Israels Botschafter Schimon Stein sieht ein „Fenster der Möglichkeiten“ zur Lösung des Nahostkonflikts

Herr Botschafter, am Samstag reist Kanzlerin Merkel in den Nahen Osten. Gibt es das „Zeitfenster für den Friedensprozess“ im israelisch-palästinensischen Konflikt, von dem Merkel spricht?

Wie oft haben wir schon vom Fenster der Möglichkeiten gehört! Aber es ist wahr, der Nahe Osten ist in Bewegung. Die sogenannten Gemäßigten in der arabischen Welt haben verstanden, dass sie einem anderen Lager gegenüberstehen, den Extremisten. Im innerpalästinensischen Konflikt spiegelt sich die Großwetterlage wider: auf der einen Seite der Iran, in einer Allianz mit Syrien, der Hisbollah und der Hamas. Auf der anderen Seite die Gemäßigten, bei den Palästinensern vertreten durch Abbas. Israel ist bereit, Abbas zu helfen. Dazu kommt das Quartett mit den Amerikanern, bei denen die Bereitschaft zum Ausloten auch vorhanden ist. Deshalb kann man durchaus von einem Fenster der Möglichkeiten reden.

Die politische Großwetterlage hängt nicht mehr vom israelisch-palästinensischen Konflikt ab, sondern umgekehrt: Eine andere Großwetterlage wirkt sich positiv auf den Konflikt aus?

In der arabischen Welt, aber auch in Europa gibt es viele, die sagen: Wenn Israel Frieden mit den Palästinensern schließt, werden sich auch alle anderen Probleme in der Region friedlich lösen lassen. Doch inwiefern hat die Beilegung des Konflikts Auswirkungen auf die Lage im Libanon? Auf die hegemonialen Ansprüche des Iran? Das Axiom stimmt einfach nicht, das hat der Libanonkonflikt besonders deutlich gemacht. Früher war von der Einheit der arabischen Welt die Rede, und die Saudis haben mit wenigen Ausnahmen nie die Initiative in der arabischen Welt ergriffen. Heute üben sie sogar Kritik an Syrien. Denn für die Saudis ist eine neue Bedrohung entstanden: die iranische. Die Gemäßigten in der arabischen Welt haben die eigentliche Bedrohung erkannt.
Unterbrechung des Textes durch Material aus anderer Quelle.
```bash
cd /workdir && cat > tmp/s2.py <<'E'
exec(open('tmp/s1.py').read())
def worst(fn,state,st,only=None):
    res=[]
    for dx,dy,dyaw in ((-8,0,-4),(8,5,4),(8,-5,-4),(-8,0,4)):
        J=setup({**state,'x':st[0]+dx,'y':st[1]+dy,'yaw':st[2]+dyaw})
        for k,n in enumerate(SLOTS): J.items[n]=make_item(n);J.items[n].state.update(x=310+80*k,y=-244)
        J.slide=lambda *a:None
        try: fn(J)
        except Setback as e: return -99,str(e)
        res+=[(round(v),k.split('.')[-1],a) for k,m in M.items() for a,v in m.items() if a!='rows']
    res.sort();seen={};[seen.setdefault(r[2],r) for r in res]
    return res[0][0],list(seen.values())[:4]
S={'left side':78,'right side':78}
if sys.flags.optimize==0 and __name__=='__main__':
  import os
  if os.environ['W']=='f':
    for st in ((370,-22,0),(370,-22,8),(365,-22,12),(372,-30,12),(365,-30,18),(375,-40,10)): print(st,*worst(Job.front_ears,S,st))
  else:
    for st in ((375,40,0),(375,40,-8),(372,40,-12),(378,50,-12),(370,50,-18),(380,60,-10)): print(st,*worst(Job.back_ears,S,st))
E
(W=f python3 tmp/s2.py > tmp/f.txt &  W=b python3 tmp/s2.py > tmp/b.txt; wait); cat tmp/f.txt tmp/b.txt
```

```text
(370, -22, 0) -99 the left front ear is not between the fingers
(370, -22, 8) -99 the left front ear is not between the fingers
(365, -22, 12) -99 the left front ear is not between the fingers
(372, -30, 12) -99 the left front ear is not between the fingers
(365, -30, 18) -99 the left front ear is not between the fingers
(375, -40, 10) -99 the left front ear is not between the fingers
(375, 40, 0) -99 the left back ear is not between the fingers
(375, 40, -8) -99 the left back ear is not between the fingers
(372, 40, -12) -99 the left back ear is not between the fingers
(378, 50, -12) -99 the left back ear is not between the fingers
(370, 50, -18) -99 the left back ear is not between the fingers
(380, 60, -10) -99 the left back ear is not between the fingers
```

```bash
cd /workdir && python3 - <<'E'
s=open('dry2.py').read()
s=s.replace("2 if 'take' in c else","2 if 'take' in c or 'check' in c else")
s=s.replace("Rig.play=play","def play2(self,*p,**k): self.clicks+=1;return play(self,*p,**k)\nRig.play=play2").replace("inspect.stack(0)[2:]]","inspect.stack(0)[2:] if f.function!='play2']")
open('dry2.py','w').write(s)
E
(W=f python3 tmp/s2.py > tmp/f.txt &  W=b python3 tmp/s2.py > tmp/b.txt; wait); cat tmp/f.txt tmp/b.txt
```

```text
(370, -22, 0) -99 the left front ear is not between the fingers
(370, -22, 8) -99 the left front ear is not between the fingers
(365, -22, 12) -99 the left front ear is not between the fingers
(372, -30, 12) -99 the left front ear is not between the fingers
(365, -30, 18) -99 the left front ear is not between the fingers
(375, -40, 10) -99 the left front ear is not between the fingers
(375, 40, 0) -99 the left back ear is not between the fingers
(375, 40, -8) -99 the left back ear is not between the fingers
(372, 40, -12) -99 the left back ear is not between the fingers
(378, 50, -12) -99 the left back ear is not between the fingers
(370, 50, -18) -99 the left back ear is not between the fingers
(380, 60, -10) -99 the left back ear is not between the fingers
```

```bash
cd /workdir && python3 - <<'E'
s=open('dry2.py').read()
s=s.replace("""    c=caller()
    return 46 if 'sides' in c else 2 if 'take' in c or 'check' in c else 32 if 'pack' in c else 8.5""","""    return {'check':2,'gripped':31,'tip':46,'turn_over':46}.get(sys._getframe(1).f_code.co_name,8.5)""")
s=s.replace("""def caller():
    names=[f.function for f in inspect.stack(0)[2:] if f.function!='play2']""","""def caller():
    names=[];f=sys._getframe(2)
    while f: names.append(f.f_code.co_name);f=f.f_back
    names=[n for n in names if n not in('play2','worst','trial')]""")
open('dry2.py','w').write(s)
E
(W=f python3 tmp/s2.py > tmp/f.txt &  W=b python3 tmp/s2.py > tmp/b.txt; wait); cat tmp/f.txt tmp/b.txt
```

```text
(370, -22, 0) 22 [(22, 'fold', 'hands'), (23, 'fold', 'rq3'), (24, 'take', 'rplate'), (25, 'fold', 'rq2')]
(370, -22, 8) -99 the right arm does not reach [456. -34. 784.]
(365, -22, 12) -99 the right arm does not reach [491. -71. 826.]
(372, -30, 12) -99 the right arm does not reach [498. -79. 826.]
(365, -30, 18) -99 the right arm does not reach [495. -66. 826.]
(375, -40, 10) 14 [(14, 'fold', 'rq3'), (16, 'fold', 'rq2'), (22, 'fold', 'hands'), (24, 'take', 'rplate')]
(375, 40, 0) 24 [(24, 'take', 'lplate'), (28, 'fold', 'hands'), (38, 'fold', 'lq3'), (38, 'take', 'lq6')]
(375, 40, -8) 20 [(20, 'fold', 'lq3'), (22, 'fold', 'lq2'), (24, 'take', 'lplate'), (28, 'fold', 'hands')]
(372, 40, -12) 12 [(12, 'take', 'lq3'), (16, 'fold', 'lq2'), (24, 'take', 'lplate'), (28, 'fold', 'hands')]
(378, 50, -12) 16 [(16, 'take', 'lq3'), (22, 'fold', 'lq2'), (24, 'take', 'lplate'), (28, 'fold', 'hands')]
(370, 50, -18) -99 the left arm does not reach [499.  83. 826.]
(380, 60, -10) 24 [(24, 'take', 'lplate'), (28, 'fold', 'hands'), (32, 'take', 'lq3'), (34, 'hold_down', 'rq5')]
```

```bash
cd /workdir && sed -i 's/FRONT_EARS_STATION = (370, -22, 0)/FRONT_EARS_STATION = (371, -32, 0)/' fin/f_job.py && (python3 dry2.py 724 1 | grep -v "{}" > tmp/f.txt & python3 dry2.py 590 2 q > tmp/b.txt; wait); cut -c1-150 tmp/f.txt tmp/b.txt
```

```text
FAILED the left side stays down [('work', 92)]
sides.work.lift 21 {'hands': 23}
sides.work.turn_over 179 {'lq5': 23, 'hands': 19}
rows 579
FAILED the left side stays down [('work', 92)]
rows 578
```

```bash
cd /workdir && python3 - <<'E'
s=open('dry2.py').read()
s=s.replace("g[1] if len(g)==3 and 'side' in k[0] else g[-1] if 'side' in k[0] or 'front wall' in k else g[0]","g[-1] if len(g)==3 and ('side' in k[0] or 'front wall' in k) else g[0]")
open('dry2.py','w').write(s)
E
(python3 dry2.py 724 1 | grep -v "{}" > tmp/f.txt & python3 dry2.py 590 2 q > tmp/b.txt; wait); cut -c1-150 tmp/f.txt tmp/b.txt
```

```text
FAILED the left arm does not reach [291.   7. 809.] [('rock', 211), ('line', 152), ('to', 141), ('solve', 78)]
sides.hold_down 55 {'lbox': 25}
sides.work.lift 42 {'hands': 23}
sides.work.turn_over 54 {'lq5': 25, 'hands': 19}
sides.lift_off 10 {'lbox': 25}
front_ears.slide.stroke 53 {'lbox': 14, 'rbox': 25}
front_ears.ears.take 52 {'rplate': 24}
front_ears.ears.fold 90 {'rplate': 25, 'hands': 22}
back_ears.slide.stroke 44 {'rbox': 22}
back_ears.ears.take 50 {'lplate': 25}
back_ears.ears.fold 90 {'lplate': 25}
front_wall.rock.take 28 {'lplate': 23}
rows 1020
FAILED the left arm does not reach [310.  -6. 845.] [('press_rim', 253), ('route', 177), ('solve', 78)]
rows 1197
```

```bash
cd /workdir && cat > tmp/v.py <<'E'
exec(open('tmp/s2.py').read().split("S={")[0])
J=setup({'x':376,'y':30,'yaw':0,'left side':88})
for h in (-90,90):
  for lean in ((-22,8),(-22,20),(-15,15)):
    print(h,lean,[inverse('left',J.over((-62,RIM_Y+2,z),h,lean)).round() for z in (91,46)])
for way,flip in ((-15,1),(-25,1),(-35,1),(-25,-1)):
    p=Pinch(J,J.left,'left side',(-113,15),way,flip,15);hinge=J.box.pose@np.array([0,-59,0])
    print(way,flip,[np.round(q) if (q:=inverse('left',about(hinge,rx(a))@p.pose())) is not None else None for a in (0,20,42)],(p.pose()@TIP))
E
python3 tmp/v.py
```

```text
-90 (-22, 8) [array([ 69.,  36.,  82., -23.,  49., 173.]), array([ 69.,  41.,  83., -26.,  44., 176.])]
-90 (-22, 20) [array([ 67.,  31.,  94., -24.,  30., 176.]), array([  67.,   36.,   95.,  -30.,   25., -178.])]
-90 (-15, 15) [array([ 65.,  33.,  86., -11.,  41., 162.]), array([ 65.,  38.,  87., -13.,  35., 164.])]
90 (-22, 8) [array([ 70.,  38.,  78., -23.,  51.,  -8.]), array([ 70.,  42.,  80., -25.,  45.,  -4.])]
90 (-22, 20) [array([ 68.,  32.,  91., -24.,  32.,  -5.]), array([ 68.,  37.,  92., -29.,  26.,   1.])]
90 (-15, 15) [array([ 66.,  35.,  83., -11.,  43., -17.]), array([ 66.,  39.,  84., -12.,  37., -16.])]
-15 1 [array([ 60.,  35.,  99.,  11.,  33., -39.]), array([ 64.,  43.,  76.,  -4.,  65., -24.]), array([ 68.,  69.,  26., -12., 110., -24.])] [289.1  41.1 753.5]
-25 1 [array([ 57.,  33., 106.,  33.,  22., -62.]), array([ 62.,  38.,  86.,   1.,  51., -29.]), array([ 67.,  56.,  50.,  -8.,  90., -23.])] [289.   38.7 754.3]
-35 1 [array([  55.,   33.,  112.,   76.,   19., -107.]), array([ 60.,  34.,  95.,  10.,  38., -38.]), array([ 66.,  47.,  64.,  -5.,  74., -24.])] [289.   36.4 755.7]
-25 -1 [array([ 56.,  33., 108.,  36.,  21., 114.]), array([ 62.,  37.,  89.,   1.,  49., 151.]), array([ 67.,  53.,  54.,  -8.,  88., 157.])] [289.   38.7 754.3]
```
Die Palästinenser stehen kurz vor dem Bürgerkrieg und Israels Regierung ist geschwächt. Sind beide Seiten im Moment überhaupt handlungsfähig?

Innerhalb des palästinensischen Lagers findet eine Auseinandersetzung statt zwischen Abbas, der für die Vision von zwei Staaten eintritt, und der Hamas, die nicht für eine politische Lösung eintritt. Abbas beharrt darauf, dass eine nationale Einheitsregierung die drei Bedingungen des Quartetts – Existenzrecht Israels, Abschwörung des Terrors und Übernahme der Verträge – erfüllt. Die Staatengemeinschaft sollte sich hinter ihn stellen und ihre Verpflichtungen erfüllen, ohne Kompromisse. Israel hat bereits 100 Millionen Dollar gegeben, um Abbas zu stärken. Wir müssen Abbas in die Lage versetzen, den Palästinensern sagen zu können: Ihr habt eine bessere Option als jene, die euch die Hamas anbietet. Was Israel angeht, sollte man nicht vergessen, dass Ministerpräsident Olmert, auch wenn seine Umfragewerte derzeit so sind wie sie sind, in der Knesset eine komfortable Mehrheit für seine Vision genießt. Wir wollen den Prozess in Gang setzen. Und dafür ist die israelische Regierung handlungsfähig genug.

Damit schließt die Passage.